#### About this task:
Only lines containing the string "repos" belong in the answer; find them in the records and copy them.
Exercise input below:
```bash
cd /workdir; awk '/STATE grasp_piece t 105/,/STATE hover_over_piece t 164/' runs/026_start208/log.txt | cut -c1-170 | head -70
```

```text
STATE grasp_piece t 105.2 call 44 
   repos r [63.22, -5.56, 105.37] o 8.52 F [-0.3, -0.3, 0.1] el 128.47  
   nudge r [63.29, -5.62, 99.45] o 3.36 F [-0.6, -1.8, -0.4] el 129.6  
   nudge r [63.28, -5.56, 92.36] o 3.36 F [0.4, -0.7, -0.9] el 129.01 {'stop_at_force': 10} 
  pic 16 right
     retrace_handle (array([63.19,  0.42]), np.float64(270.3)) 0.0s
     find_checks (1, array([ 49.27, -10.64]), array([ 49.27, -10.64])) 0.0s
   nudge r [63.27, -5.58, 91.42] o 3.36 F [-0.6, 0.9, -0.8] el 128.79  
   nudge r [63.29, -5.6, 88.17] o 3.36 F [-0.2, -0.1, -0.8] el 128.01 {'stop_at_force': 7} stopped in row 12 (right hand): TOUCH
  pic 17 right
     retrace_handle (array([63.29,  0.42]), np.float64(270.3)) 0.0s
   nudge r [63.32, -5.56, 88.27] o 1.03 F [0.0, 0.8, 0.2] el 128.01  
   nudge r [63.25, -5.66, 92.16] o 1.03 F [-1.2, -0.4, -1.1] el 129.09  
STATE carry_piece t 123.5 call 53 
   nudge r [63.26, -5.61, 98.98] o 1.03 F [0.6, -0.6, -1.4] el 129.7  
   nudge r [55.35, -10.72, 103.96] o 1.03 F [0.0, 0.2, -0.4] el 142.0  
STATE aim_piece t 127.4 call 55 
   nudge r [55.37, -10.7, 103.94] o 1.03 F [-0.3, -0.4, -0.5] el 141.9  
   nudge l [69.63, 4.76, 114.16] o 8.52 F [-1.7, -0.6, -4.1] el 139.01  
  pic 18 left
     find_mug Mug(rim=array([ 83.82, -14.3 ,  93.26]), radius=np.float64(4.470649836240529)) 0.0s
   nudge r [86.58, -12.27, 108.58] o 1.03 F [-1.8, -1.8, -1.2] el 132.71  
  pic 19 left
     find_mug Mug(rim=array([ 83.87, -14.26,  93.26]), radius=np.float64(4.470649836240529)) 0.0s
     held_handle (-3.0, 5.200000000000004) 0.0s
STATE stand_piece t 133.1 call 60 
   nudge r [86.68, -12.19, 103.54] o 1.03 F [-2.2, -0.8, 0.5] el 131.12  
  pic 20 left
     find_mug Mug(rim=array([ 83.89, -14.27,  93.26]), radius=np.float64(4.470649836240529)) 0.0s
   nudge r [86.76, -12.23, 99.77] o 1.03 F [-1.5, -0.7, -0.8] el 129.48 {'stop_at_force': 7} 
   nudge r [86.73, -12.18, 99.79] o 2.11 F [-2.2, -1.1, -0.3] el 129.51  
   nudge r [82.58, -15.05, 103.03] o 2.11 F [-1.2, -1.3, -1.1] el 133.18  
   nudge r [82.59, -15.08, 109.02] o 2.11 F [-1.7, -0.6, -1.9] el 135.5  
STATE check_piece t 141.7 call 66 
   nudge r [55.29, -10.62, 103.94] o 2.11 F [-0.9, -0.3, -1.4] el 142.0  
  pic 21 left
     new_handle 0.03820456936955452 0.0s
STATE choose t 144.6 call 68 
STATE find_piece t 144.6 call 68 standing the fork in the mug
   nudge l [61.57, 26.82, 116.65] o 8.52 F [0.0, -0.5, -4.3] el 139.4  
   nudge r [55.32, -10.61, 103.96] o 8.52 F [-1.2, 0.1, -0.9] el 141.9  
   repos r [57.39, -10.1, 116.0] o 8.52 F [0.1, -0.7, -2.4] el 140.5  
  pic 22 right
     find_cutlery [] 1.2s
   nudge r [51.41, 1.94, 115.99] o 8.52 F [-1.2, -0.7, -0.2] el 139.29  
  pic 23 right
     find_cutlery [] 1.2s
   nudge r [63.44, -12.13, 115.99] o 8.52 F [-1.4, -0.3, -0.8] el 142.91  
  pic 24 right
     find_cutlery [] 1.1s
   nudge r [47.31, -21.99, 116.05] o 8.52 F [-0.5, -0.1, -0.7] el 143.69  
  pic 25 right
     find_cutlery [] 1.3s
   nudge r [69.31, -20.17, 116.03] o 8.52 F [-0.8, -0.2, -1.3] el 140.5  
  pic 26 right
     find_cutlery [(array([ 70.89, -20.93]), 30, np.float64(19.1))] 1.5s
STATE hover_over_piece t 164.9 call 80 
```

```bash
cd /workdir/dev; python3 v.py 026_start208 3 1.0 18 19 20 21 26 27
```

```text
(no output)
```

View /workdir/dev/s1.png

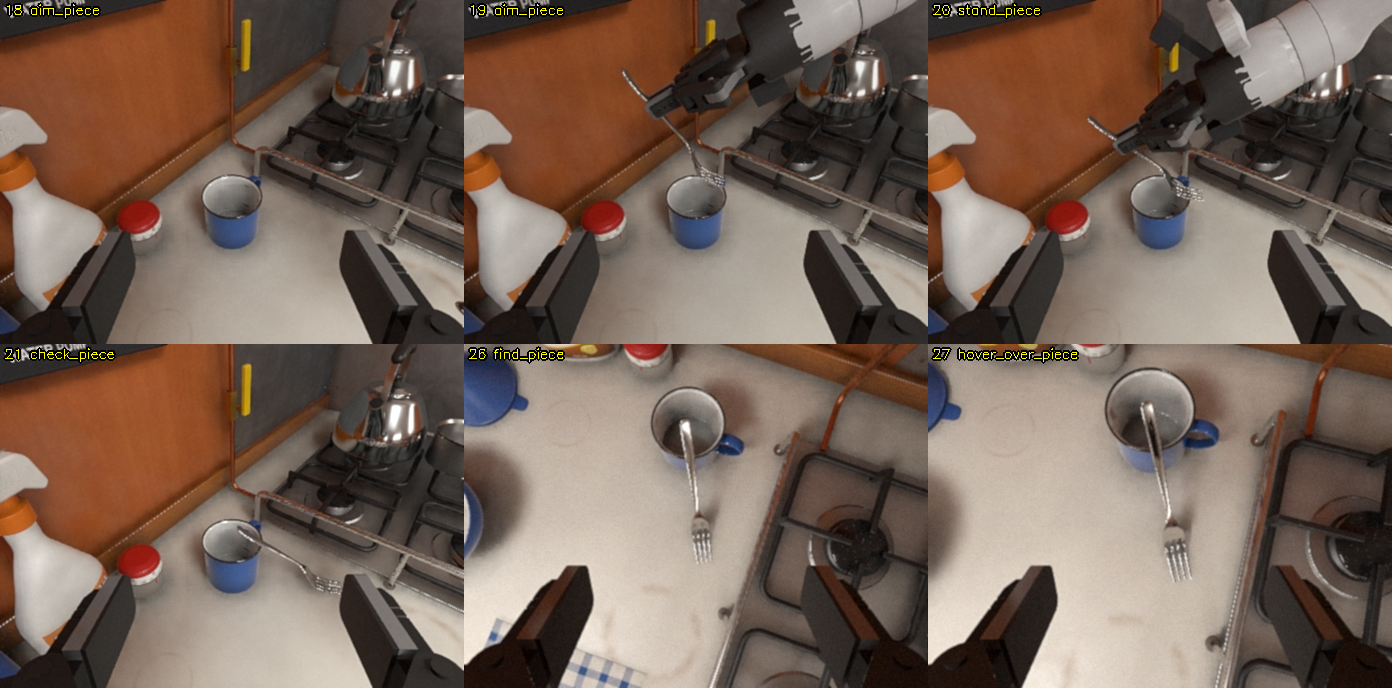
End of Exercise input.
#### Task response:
   repos r [63.22, -5.56, 105.37] o 8.52 F [-0.3, -0.3, 0.1] el 128.47  
   repos r [57.39, -10.1, 116.0] o 8.52 F [0.1, -0.7, -2.4] el 140.5  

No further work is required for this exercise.